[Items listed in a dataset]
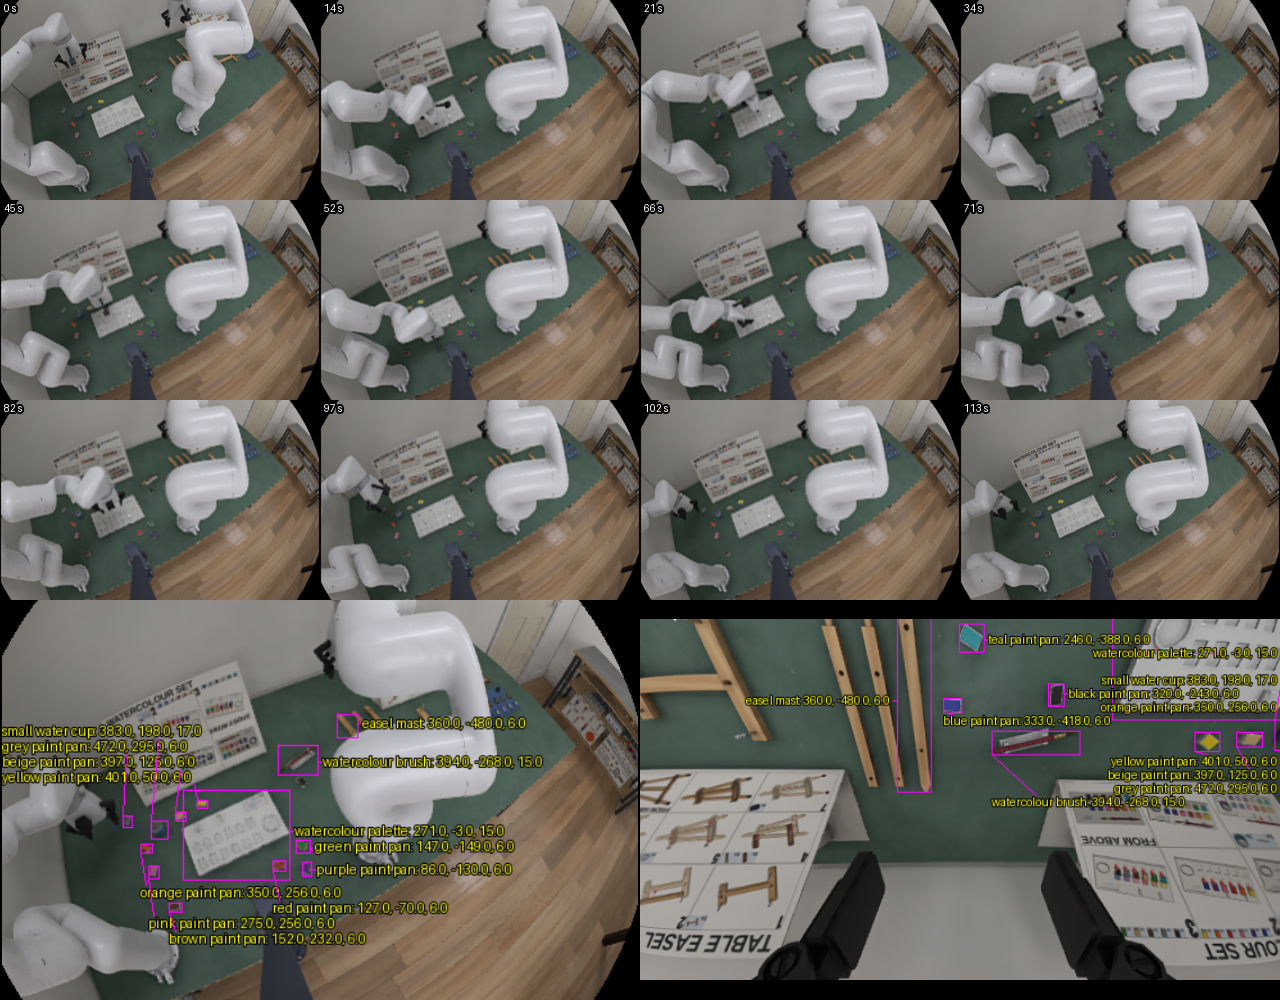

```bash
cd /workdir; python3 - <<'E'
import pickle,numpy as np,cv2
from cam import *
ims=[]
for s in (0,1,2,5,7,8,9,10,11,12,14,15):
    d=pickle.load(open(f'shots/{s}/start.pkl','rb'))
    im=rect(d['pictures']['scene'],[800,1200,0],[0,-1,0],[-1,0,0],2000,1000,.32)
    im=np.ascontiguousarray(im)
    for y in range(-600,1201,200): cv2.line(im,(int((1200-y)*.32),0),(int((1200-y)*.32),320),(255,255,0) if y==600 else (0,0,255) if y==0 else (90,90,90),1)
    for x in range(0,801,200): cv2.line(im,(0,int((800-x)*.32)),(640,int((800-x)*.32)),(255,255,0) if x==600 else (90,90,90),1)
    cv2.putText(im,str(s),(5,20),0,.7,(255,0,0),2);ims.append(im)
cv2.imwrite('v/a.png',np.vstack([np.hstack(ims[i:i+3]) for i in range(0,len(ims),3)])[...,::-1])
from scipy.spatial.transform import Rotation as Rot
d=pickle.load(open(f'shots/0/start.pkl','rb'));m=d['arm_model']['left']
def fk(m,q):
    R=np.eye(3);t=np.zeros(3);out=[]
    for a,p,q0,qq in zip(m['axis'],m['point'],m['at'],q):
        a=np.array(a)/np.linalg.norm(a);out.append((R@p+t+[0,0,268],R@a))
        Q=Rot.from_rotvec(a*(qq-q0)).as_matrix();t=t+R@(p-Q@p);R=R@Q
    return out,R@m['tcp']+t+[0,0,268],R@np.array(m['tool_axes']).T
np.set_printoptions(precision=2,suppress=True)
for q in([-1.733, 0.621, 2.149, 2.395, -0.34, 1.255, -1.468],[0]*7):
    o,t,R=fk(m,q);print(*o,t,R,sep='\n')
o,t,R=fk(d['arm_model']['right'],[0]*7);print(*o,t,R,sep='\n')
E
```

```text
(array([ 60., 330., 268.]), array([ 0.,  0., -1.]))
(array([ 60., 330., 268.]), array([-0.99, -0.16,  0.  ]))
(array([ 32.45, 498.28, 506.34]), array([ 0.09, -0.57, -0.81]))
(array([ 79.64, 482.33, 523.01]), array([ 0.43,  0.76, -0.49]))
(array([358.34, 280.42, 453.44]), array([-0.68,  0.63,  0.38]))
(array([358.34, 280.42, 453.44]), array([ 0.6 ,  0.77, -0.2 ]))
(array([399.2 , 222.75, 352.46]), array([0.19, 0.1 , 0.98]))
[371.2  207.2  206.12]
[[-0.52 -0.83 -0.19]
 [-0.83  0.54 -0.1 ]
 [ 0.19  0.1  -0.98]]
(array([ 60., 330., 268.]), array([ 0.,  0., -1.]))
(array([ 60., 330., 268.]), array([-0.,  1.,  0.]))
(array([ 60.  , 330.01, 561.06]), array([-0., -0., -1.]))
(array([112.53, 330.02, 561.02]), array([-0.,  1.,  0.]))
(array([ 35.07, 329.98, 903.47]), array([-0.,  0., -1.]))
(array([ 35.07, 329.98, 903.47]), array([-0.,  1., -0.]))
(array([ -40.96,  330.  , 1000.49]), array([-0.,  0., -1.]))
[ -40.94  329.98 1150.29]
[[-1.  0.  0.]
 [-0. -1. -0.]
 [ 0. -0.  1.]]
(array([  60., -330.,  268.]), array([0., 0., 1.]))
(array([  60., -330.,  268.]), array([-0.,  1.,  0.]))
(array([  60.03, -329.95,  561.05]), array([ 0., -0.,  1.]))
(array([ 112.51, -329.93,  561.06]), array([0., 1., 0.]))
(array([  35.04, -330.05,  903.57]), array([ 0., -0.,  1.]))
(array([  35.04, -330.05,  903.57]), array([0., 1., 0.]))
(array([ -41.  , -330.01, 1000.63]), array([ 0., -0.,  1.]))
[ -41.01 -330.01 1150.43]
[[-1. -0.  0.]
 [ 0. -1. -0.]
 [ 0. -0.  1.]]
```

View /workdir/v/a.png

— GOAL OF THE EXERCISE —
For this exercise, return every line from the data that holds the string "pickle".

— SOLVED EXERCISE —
import pickle,numpy as np,cv2
    d=pickle.load(open(f'shots/{s}/start.pkl','rb'))
d=pickle.load(open(f'shots/0/start.pkl','rb'));m=d['arm_model']['left']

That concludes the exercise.